Dopo giorni di indiscrezioni, è arrivata la conferma da parte della FIFA. Il presidente Gianni Infantino ha presentato la nuova formula del Mondiale per club che si giocherà in Cina.
Il Mondiale per club, competizione annuale in cui si sfidano solo le vincenti delle varie coppe continentali, manterrà la struttura attuale fino al 2020.
Dal 2021 si trasformerà in una vera e propria Coppa del Mondo che si giocherà ogni quattro anni. Si sfideranno 24 squadre, tra i principali club del mondo. I criteri per la selezione delle squadre non sono ancora noti.
Ha lasciato un po’ più di perplessità la scelta del paese ospitante: la Cina. Le partite della competizione si terranno in maniera itinerante in otto città diverse, scelte tra Shangai e altre dieci.
La polemica sulle violazioni dei diritti umani in Cina
Non si erano ancora spente le polemiche tra il governo di Pechino e la NBA ed ecco l’arrivo di questa assegnazione.
Il proprietario degli Houston Rockets si era infatti espresso a sostegno delle proteste che si sono tenute ad Honk Hong.
Amnesty International ha sollevato il dubbio che si stia offendo una vetrina che permetta alla Cina di ripulire la propria immagine agli occhi del mondo, offrendo una finta immagine di apertura e tolleranza, nascondendo però gli abusi e la repressione di ogni forma di dissenso politico e religioso.
Dopo i passati eventi in Paesi dove spesso si violano i diritti civili e umani, la FIFA aveva promesso di assegnare l’organizzazione di eventi sportivi solo a Paesi rispettosi delle libertà civili.
Di fronte alle perplessità sollevata dalla stampa, il presidente Gianni Infantino ha risposto che “non spetta alla FIFA risolvere i problemi del mondo”.
“Ci sono problemi in questo mondo, dovunque, sono tempi difficili”, continua il presidente della FIFA.
Alla fine Infantino ammette: “Spero che la Cina aiuterà la Fifa dal punto di visto finanziario, il campionato produrrà incassi altissimi”. In sintesi: di fronte al dio denaro chiudiamo occhi, bocca e orecchie.
Il caso Italia e l’Arabia Saudita
Caso analogo lo abbiamo vissuto in Italia: la Supercoppa Italiana si è giocata l’anno scorso e si rigiocherà anche quest’anno in Arabia Saudita.
L’anno scorso era scoppiata la polemica per la presenza allo stadio di settori interdetti alle donne. Ma ciò non ha impedito di rinnovare il contratto di partnership anche quest’anno.
L’Arabia Saudita è partner commerciale dell’Italia, ma è un paese in cui notoriamente le libertà civili individuali sono negate, in cui vige la sharia e in cui le donne sono trattate alla stregua di soprammobili.

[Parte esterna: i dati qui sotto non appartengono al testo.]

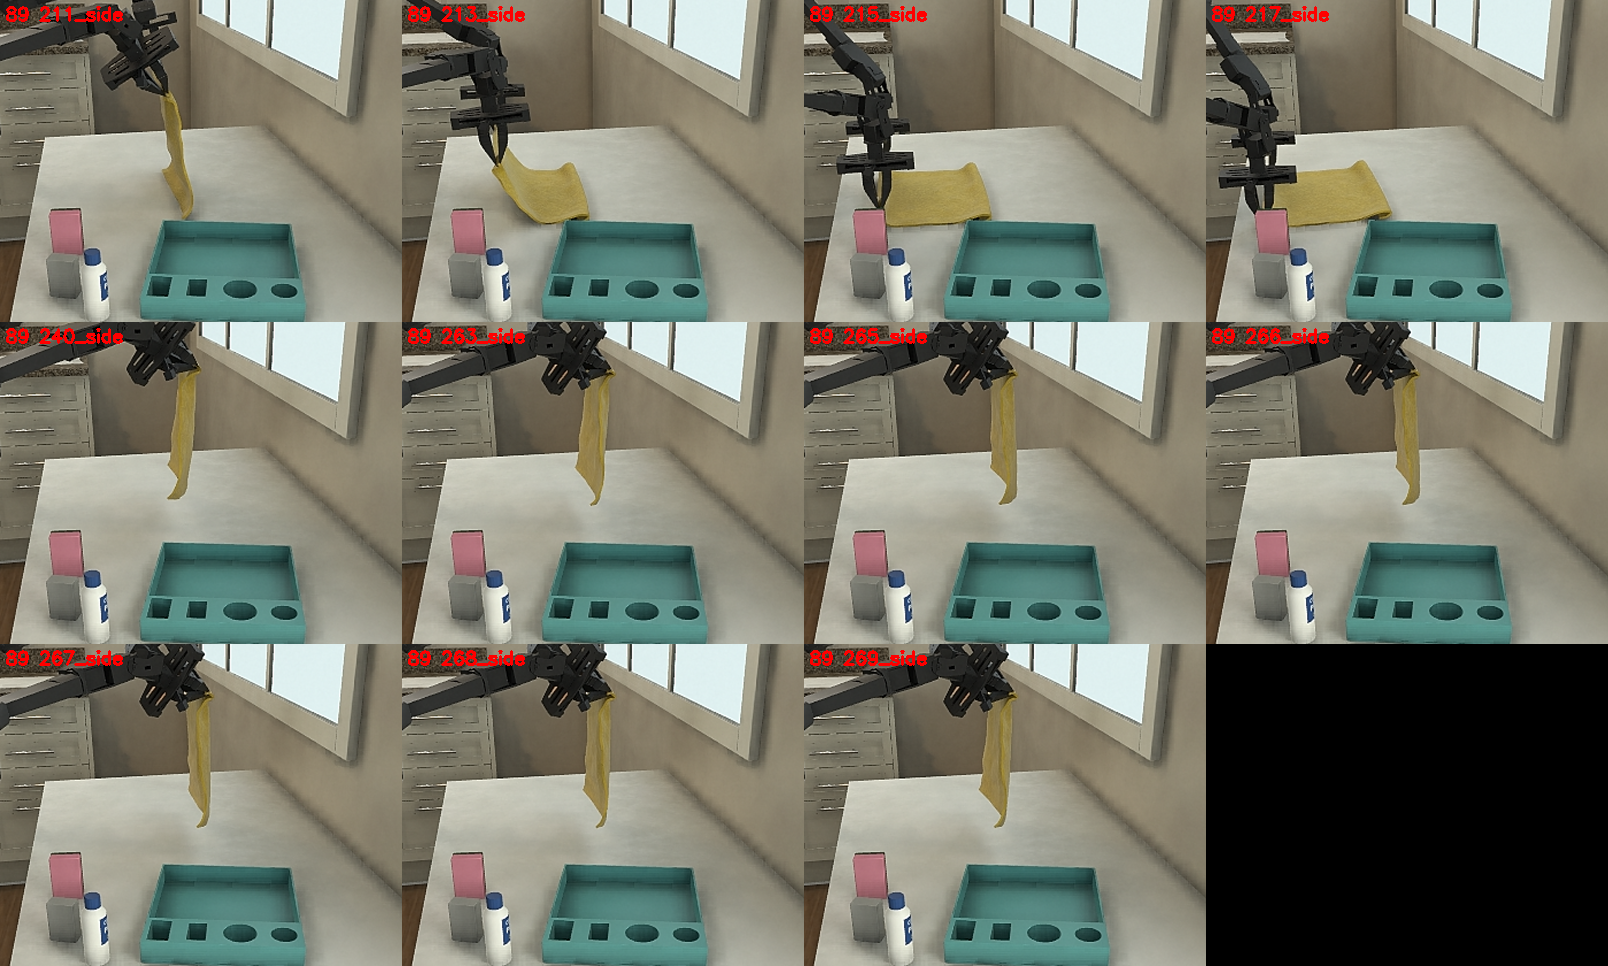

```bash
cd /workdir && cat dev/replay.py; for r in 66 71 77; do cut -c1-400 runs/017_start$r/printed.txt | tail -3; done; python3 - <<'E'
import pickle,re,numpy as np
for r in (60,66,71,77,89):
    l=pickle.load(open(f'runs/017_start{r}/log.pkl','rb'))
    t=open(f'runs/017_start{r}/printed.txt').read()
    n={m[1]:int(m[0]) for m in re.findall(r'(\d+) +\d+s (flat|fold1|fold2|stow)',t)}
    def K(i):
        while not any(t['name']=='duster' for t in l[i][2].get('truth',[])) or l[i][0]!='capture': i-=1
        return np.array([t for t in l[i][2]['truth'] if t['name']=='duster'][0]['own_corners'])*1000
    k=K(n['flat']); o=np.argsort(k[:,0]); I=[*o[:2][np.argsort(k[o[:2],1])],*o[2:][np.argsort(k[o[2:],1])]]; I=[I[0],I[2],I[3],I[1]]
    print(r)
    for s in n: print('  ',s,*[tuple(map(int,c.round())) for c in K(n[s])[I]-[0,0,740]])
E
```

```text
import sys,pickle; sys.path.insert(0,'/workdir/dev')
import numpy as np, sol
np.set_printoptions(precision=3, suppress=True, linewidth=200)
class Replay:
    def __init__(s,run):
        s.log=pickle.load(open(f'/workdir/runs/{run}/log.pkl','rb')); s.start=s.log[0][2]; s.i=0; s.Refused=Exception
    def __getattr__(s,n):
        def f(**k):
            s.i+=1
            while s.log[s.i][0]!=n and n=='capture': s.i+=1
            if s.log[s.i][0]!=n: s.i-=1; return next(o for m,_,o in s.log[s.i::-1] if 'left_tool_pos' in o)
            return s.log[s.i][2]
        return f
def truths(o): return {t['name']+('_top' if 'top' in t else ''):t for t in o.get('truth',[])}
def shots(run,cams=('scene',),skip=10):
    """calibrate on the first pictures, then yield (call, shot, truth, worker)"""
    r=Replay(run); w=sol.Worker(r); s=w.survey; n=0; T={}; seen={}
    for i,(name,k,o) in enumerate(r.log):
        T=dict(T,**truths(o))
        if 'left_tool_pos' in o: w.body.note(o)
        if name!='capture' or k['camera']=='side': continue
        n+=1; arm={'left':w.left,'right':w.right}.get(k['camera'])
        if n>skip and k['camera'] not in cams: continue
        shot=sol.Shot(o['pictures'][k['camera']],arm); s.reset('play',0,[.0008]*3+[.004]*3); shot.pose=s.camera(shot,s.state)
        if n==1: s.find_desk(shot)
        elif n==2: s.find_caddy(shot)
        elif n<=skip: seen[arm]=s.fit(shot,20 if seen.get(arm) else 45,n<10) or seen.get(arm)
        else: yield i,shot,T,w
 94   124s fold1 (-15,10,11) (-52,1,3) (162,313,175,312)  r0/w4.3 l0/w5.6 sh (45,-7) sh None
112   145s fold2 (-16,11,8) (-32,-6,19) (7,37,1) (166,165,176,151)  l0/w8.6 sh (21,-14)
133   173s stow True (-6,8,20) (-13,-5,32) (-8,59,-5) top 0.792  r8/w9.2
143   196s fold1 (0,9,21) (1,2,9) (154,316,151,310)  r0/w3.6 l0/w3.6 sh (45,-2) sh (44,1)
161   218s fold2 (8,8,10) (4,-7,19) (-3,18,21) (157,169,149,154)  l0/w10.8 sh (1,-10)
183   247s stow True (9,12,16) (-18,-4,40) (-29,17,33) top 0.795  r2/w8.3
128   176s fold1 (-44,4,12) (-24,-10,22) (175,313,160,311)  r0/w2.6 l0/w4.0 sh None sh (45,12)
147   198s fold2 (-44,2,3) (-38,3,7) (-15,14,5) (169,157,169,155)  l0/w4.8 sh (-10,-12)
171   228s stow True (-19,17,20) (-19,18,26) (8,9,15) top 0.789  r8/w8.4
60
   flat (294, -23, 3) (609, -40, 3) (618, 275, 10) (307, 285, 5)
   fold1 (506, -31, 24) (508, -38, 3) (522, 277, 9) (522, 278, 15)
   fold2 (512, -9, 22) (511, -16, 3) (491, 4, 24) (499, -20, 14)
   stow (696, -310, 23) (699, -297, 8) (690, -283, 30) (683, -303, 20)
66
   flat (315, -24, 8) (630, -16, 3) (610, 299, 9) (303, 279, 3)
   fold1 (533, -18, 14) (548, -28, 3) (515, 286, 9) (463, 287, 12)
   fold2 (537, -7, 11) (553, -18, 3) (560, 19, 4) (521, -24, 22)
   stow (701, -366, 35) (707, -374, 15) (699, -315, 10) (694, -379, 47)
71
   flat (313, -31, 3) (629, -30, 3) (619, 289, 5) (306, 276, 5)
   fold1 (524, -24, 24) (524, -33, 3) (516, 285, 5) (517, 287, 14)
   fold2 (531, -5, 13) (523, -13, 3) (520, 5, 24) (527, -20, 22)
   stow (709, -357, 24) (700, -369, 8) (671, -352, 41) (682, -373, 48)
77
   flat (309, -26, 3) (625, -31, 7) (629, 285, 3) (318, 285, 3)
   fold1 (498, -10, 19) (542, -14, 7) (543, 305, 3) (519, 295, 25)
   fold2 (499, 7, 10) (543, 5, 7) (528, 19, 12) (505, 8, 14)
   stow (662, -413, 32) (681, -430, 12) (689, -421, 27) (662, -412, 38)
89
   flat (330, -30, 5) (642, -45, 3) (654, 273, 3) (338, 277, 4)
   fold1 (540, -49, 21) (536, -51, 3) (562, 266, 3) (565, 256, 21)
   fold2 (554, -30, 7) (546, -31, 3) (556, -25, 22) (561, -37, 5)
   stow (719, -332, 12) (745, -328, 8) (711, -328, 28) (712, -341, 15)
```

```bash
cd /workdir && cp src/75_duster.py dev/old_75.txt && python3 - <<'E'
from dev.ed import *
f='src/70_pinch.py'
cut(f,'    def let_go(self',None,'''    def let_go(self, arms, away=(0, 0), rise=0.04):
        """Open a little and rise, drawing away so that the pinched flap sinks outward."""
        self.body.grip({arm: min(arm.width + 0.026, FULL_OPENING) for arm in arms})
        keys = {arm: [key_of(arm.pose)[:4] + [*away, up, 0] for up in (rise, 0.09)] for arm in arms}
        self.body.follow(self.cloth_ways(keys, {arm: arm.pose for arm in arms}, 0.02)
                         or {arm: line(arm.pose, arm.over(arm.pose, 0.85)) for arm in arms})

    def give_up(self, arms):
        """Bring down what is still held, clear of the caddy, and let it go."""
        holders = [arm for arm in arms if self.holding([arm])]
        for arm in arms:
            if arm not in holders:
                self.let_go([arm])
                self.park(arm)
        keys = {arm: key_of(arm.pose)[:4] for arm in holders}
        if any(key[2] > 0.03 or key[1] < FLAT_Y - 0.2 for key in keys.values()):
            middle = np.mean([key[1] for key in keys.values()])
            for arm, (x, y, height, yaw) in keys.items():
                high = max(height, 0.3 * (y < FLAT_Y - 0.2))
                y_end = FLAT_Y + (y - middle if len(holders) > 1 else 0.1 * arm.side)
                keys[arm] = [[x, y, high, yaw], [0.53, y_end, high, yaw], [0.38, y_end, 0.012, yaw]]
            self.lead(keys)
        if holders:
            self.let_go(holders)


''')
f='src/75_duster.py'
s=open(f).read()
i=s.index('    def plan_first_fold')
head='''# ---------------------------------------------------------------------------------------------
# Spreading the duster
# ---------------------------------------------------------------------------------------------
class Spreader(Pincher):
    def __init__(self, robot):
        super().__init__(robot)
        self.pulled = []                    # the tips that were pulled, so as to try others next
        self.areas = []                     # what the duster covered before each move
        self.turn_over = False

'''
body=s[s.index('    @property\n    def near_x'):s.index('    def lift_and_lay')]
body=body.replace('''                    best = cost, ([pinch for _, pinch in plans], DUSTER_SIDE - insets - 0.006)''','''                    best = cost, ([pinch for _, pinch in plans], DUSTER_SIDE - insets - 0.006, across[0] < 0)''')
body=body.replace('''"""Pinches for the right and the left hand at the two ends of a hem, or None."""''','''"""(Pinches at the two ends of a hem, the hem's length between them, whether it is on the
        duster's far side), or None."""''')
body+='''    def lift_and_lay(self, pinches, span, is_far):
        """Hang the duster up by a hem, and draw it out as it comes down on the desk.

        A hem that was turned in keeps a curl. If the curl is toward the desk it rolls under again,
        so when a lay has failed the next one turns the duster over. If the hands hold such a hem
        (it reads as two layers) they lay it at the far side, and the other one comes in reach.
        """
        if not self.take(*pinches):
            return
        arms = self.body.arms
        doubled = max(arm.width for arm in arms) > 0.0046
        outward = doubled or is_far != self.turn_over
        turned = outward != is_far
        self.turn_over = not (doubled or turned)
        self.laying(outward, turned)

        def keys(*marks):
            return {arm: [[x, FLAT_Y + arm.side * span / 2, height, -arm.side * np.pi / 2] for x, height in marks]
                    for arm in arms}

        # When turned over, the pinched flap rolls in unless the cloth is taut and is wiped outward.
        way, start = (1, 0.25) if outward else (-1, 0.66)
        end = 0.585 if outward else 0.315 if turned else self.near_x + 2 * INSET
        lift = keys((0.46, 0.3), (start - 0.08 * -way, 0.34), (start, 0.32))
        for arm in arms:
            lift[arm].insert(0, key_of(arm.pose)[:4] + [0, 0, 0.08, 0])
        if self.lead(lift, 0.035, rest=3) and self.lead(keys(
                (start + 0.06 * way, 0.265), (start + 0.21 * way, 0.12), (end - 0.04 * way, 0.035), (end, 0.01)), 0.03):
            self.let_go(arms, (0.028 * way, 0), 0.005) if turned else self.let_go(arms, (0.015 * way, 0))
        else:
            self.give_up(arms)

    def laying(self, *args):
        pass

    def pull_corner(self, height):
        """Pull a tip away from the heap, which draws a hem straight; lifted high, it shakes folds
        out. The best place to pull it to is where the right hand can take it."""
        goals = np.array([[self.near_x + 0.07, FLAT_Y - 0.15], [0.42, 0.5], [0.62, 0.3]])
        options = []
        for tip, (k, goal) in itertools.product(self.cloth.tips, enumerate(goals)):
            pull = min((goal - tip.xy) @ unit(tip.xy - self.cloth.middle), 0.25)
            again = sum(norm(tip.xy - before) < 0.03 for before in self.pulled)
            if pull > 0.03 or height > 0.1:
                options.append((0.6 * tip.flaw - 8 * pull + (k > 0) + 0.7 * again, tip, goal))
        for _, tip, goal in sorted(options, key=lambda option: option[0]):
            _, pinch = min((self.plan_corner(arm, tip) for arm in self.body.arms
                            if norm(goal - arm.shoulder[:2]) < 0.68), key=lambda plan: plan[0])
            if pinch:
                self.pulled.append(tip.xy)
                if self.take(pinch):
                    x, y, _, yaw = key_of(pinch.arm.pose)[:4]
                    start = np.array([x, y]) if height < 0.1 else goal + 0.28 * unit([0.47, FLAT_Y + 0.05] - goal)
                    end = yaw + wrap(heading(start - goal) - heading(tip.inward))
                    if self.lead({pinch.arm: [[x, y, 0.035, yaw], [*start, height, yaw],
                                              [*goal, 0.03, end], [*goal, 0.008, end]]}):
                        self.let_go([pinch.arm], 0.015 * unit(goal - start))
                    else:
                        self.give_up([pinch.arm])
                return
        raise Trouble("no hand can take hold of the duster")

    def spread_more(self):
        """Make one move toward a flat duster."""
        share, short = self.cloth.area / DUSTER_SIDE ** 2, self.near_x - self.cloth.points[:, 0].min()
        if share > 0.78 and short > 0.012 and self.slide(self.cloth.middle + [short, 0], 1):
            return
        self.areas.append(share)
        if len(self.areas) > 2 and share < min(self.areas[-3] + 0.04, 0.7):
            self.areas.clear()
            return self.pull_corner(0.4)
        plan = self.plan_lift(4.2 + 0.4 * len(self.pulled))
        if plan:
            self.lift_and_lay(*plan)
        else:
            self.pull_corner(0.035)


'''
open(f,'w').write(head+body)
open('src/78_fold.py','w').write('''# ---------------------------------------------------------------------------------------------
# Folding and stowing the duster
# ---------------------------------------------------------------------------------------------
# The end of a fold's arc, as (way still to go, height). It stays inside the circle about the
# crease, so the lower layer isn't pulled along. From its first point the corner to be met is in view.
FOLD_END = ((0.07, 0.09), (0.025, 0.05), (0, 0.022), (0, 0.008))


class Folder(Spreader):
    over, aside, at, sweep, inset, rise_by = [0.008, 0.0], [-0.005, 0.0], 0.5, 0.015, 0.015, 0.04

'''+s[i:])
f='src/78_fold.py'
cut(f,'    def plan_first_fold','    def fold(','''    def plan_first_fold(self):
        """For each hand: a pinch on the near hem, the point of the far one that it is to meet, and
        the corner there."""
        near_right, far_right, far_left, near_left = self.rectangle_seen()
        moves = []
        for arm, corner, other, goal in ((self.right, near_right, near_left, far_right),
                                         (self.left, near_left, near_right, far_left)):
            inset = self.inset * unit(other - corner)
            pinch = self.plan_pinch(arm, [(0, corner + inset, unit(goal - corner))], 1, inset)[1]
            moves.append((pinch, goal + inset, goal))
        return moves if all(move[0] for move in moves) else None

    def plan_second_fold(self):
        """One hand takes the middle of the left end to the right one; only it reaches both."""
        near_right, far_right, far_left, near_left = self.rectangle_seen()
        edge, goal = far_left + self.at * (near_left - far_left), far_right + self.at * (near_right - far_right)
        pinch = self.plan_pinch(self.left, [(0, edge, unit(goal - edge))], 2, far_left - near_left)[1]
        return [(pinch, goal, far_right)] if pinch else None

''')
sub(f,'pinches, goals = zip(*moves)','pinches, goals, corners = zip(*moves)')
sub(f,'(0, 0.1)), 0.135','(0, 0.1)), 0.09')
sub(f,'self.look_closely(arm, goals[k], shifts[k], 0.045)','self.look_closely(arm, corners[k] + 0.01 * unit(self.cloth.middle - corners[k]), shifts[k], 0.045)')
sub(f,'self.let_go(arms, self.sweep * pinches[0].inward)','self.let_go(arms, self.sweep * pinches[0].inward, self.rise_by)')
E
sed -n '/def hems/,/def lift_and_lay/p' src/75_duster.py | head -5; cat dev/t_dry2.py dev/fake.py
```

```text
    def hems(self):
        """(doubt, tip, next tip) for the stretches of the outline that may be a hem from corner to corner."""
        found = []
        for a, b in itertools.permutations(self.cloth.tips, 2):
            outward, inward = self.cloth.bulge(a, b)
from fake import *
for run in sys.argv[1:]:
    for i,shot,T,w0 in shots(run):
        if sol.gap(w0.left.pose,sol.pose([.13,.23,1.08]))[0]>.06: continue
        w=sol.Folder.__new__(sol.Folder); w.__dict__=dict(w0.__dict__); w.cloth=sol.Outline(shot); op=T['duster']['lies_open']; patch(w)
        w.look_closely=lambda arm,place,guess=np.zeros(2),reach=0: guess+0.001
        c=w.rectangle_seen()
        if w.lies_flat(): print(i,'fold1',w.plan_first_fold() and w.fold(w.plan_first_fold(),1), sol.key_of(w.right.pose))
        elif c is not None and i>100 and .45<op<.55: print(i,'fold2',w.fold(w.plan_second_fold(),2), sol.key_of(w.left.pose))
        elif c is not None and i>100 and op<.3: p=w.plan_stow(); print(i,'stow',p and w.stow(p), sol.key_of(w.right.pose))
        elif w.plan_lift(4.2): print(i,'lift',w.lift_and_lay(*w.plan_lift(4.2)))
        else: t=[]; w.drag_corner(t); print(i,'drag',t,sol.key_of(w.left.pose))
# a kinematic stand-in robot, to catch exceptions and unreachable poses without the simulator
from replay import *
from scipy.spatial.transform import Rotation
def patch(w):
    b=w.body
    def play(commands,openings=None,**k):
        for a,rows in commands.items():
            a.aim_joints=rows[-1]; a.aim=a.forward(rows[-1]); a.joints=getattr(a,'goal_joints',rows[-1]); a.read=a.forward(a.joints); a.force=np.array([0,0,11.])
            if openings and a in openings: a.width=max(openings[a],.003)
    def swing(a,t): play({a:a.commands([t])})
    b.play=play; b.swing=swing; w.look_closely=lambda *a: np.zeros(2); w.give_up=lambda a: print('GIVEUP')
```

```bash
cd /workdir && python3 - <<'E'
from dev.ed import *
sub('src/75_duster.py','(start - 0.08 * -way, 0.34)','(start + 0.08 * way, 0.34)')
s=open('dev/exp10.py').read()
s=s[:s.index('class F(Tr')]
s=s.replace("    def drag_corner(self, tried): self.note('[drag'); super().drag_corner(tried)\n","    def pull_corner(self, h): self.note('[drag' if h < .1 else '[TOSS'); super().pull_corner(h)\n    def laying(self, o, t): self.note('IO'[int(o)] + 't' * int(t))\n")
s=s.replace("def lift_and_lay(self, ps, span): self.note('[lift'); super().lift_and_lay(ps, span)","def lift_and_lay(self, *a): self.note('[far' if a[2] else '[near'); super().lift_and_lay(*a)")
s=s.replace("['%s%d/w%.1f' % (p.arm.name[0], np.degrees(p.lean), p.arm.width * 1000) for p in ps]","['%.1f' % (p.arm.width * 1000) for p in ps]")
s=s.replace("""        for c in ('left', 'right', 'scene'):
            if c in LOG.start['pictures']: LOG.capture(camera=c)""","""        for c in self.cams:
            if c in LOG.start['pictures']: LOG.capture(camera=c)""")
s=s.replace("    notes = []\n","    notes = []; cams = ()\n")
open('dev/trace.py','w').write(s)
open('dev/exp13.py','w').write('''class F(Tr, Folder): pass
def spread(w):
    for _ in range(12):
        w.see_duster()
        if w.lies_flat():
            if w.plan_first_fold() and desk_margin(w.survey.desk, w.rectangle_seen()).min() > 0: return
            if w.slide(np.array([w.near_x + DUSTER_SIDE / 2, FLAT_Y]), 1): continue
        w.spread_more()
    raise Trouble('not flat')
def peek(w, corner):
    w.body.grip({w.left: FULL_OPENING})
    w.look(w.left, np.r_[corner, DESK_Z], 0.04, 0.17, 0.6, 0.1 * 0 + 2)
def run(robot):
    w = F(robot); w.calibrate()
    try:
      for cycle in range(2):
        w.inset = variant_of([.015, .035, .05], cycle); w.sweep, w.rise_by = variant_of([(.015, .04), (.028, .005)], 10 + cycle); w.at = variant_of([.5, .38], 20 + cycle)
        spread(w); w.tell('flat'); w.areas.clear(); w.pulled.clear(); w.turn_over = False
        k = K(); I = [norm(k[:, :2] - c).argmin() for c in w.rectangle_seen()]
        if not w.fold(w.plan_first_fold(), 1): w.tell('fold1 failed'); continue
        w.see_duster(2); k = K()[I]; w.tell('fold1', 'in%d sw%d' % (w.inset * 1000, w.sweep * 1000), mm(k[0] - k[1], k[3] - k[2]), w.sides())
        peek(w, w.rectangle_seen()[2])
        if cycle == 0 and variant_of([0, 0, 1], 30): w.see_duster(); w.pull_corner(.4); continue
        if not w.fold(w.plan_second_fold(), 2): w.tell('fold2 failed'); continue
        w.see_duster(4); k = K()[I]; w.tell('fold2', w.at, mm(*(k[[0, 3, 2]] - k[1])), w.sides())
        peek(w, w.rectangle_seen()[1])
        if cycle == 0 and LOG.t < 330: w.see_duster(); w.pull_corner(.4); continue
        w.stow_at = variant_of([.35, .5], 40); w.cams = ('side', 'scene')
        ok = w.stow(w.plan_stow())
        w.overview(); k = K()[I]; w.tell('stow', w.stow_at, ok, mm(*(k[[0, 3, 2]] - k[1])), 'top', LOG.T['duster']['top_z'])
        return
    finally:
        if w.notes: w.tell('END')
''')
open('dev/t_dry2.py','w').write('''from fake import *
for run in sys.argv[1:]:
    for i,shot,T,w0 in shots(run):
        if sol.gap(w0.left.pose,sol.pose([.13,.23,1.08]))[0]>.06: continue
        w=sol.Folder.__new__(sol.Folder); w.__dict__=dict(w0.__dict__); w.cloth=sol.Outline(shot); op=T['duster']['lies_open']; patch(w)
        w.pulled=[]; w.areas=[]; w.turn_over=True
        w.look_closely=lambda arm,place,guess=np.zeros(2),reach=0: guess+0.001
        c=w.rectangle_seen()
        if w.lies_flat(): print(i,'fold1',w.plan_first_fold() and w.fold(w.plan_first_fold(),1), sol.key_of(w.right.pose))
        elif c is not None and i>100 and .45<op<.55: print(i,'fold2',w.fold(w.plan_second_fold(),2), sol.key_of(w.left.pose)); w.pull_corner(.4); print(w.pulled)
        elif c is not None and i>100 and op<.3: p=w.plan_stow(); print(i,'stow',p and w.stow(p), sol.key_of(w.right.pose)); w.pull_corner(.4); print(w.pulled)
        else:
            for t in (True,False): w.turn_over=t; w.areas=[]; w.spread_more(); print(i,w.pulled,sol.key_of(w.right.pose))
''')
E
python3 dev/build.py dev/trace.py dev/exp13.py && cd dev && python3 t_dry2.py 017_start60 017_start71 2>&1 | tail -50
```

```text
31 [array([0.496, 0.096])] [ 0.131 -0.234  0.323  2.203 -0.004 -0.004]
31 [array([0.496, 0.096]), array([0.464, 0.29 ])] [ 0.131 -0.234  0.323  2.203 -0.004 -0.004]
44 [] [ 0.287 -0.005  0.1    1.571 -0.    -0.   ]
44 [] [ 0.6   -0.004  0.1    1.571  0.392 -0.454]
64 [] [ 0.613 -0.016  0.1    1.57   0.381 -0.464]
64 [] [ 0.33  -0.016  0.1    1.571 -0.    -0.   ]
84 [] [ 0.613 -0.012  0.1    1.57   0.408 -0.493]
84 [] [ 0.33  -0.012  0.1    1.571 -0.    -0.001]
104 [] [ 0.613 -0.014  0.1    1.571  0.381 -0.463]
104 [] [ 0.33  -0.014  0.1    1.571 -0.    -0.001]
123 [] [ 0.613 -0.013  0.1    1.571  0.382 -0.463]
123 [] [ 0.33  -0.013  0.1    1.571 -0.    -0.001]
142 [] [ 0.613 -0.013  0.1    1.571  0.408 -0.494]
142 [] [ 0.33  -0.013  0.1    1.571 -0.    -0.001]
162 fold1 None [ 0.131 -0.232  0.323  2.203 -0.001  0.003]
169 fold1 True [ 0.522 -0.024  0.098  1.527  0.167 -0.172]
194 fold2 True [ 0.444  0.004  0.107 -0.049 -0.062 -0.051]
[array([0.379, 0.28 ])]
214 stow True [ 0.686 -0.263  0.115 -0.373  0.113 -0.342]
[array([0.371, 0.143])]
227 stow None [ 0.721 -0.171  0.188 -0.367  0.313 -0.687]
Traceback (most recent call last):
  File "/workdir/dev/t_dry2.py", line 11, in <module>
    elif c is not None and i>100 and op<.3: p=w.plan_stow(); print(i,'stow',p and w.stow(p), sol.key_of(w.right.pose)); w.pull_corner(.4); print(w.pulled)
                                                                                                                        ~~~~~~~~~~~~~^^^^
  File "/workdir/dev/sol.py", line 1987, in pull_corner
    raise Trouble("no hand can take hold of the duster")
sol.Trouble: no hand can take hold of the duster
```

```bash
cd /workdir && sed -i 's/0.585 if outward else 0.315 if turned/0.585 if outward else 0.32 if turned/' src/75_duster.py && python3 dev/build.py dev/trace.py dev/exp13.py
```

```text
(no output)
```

Allo stesso modo dovremmo chiederci se sia il caso di far disputare la prossima finale di Champions League a Istanbul dopo gli ultimi avvenimenti, ma sopratutto visto che quello di Erdogan è un regime illiberale in piena regola.
Ma si sa che di fronte a qualche milione di euro ci si può dimenticare di tutto. Sicuramente però esistono modi più virtuosi per sviluppare il business.
È chiaro che il discorso sia molto più complesso: esistono rapporti politici e commerciali con questi paesi che vanno ben oltre qualche partita di calcio ogni 4 anni.
Ma forse è arrivato il momento di cominciare a chiedersi se vale la pena rinunciare ai diritti umani per accedere ai mercati commerciali.